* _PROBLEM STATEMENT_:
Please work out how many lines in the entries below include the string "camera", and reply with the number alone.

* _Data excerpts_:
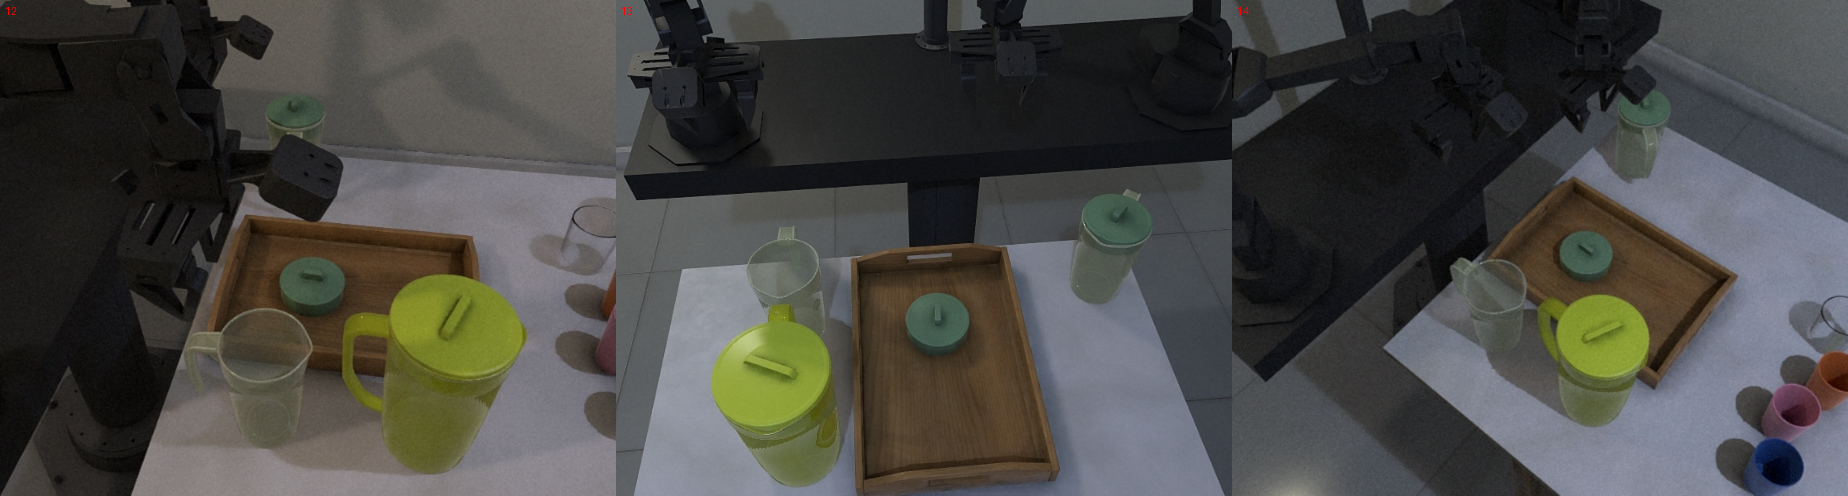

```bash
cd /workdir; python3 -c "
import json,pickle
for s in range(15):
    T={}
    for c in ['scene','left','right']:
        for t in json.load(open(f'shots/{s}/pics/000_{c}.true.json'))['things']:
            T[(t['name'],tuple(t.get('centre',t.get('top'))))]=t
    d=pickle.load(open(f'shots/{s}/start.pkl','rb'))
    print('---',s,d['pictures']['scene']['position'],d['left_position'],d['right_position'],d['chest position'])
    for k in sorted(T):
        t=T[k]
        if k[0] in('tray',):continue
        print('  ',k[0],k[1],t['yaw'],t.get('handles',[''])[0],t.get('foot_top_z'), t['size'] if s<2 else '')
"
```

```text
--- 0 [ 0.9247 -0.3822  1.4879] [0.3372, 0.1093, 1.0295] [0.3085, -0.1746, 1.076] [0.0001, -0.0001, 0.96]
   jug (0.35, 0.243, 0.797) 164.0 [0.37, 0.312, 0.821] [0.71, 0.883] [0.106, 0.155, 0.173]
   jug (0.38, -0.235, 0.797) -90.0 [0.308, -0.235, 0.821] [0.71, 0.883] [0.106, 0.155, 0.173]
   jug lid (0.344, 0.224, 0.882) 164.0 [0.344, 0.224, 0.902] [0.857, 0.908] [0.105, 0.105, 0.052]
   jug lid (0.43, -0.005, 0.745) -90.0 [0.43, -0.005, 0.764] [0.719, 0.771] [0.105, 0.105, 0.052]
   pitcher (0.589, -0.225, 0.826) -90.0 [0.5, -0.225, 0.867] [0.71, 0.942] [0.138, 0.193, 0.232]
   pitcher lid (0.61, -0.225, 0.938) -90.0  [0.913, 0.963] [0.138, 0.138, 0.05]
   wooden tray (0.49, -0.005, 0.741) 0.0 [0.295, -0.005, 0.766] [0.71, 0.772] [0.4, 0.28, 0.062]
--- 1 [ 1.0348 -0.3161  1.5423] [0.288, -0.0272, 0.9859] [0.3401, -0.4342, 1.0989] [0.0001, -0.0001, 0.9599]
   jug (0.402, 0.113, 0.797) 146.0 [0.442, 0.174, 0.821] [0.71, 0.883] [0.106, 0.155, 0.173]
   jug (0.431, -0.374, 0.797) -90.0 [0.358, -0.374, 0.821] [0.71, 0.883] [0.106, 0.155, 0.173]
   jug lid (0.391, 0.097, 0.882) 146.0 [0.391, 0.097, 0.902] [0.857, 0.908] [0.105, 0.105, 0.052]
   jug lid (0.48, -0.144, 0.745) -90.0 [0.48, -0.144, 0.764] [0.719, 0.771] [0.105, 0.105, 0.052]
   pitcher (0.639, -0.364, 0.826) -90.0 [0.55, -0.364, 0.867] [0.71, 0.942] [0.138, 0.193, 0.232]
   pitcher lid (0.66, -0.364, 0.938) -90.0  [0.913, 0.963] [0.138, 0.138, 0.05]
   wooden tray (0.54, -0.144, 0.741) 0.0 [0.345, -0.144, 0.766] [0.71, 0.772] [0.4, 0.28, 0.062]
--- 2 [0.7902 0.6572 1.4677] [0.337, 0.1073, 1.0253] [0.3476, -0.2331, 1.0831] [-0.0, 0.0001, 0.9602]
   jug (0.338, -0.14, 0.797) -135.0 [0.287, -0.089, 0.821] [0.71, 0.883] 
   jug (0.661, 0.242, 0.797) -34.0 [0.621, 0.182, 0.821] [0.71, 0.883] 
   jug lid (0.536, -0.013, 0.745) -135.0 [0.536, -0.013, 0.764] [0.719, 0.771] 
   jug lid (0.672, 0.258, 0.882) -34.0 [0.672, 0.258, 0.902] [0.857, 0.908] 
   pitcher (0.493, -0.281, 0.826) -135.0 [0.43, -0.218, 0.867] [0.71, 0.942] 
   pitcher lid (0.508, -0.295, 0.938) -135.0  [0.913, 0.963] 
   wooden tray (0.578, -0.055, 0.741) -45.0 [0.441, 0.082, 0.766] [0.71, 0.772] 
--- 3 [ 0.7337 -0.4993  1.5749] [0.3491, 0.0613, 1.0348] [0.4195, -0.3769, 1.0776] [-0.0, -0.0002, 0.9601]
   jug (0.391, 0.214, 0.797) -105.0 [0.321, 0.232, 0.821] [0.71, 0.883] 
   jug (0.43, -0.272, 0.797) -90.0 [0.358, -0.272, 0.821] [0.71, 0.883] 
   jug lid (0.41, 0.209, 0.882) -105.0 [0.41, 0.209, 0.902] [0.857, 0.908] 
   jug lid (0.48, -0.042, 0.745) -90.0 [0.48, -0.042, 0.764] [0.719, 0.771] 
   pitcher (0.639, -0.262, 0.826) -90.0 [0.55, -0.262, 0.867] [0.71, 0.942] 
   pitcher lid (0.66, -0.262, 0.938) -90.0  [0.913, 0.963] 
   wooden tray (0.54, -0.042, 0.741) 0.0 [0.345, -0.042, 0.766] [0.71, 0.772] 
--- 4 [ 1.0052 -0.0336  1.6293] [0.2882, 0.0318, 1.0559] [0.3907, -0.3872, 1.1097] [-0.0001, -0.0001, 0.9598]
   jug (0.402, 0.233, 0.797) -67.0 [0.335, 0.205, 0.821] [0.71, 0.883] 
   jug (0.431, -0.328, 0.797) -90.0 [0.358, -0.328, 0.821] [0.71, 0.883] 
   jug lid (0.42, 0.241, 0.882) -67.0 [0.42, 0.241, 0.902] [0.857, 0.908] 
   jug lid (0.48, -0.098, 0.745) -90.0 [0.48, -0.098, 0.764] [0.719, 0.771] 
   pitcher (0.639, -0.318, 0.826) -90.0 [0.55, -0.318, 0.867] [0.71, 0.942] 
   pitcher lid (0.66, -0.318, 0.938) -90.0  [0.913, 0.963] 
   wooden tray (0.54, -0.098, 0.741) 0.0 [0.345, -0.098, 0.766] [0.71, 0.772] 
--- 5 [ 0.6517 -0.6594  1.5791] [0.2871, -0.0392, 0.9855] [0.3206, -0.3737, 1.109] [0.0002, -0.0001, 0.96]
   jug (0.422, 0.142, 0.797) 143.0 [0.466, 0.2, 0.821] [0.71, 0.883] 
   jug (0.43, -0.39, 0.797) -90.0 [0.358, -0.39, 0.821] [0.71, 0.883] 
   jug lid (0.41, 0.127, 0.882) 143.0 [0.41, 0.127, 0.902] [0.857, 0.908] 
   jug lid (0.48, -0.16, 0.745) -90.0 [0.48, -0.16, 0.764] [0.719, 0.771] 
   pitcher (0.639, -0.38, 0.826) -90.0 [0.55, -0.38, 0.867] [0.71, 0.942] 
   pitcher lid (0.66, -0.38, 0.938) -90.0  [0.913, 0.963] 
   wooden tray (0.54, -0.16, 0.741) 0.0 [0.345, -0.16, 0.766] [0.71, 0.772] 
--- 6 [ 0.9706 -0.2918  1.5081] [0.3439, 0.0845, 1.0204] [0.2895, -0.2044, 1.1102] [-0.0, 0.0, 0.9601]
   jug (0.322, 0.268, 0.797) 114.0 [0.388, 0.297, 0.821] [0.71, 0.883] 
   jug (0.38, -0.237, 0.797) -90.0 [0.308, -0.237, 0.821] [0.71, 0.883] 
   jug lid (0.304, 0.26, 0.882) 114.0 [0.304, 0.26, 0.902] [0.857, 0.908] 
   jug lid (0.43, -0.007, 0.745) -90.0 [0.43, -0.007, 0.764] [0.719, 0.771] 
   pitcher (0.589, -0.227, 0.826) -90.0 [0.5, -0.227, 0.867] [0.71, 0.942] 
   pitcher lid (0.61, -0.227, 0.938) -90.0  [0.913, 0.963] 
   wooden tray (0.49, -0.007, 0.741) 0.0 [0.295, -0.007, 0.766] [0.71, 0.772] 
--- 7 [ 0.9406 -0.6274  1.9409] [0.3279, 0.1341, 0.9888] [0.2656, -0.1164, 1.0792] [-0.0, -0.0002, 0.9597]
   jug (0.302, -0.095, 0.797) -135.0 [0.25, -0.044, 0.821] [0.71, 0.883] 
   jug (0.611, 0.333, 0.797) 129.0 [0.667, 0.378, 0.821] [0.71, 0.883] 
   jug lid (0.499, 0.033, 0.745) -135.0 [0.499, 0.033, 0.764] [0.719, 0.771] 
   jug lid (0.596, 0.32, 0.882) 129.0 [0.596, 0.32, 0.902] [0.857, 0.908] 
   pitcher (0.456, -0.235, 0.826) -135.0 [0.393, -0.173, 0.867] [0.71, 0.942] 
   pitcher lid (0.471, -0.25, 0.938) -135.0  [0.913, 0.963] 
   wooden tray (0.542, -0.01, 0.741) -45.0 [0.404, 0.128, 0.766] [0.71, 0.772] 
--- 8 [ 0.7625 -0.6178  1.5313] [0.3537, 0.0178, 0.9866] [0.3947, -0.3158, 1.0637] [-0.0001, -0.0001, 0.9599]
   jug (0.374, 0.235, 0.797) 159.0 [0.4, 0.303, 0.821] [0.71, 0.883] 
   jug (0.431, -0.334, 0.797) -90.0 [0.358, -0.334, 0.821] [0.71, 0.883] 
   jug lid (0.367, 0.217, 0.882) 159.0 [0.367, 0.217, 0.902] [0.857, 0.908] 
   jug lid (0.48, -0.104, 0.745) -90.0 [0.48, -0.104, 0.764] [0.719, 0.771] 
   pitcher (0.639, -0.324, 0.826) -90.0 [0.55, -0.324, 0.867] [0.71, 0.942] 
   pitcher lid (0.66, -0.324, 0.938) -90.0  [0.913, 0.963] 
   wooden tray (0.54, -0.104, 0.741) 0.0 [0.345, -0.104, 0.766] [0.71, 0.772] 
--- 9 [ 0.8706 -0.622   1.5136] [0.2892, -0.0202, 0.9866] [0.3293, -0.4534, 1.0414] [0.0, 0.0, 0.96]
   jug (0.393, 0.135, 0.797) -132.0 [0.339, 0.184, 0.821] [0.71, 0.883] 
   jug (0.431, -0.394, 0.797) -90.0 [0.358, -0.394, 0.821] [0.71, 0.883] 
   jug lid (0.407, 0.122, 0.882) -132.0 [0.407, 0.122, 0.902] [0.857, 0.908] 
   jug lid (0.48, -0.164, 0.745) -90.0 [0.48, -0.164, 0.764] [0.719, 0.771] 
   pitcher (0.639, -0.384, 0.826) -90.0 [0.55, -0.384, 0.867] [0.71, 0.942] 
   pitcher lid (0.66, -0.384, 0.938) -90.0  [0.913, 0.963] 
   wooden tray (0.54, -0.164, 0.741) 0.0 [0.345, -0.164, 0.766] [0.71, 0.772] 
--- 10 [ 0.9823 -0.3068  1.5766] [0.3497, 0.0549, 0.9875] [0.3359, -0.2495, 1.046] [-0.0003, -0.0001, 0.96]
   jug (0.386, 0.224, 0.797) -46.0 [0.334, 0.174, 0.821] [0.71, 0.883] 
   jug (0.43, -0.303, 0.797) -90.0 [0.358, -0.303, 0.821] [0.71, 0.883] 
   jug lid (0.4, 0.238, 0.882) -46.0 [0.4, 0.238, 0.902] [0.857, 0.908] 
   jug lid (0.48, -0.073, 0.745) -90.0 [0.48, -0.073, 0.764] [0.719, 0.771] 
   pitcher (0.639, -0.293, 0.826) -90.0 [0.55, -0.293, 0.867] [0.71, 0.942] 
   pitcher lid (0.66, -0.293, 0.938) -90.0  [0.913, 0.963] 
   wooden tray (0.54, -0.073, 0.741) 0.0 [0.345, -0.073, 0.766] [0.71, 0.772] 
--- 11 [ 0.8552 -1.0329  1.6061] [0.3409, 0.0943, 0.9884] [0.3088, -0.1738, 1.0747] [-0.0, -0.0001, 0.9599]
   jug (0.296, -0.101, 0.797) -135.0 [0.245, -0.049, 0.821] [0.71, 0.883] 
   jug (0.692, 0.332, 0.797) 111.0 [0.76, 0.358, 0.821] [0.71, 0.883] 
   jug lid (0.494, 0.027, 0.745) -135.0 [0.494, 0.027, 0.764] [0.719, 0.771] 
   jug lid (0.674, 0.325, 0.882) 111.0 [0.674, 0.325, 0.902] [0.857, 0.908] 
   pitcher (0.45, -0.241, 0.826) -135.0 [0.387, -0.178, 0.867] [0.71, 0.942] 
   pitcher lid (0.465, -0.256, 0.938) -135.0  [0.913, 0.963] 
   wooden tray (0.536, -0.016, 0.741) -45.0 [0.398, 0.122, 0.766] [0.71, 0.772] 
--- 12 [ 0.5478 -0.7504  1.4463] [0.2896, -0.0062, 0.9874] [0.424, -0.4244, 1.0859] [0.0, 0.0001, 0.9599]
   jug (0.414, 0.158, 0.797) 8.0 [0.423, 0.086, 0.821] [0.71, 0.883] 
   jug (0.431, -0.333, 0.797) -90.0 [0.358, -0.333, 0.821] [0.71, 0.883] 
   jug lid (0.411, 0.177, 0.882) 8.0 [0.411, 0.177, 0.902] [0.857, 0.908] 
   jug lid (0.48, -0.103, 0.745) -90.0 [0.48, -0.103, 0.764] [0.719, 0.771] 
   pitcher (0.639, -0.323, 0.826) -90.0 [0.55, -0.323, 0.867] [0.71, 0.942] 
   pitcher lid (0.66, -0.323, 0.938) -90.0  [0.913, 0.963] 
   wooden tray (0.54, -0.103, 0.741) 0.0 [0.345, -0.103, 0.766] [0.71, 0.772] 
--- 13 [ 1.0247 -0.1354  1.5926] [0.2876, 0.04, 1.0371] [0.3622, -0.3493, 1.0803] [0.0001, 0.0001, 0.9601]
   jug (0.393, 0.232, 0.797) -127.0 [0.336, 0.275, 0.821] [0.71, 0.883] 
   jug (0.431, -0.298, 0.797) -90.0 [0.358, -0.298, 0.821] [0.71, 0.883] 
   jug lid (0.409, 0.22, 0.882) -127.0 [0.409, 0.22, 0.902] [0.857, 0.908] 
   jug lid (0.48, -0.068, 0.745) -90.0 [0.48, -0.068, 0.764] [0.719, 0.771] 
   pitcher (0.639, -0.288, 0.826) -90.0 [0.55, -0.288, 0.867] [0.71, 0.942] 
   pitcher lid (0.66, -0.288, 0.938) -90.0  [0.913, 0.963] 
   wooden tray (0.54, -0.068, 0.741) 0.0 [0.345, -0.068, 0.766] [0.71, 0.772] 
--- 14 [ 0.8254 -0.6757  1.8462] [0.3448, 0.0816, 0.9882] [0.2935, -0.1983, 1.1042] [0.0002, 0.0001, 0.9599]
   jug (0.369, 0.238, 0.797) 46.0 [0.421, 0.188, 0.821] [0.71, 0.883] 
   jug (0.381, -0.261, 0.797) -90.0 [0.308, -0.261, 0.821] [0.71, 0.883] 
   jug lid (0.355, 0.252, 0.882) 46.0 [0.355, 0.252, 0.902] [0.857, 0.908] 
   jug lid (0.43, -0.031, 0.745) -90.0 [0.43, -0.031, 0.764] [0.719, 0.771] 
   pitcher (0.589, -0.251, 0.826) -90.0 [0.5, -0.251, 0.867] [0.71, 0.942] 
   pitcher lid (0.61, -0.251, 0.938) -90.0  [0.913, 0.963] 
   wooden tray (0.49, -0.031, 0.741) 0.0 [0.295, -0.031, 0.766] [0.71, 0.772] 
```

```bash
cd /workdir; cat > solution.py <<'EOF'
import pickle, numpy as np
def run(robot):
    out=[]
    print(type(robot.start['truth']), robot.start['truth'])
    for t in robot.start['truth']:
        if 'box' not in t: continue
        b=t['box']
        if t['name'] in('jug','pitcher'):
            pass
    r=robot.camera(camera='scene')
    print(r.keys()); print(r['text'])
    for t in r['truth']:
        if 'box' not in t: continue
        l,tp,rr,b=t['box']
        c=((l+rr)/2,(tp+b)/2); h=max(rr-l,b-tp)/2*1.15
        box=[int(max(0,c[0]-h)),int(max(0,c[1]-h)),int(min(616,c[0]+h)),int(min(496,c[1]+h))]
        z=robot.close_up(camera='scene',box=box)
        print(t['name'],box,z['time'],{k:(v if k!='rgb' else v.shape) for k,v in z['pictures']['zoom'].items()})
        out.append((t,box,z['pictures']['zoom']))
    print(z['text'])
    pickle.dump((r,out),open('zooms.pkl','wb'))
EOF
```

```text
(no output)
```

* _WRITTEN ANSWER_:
2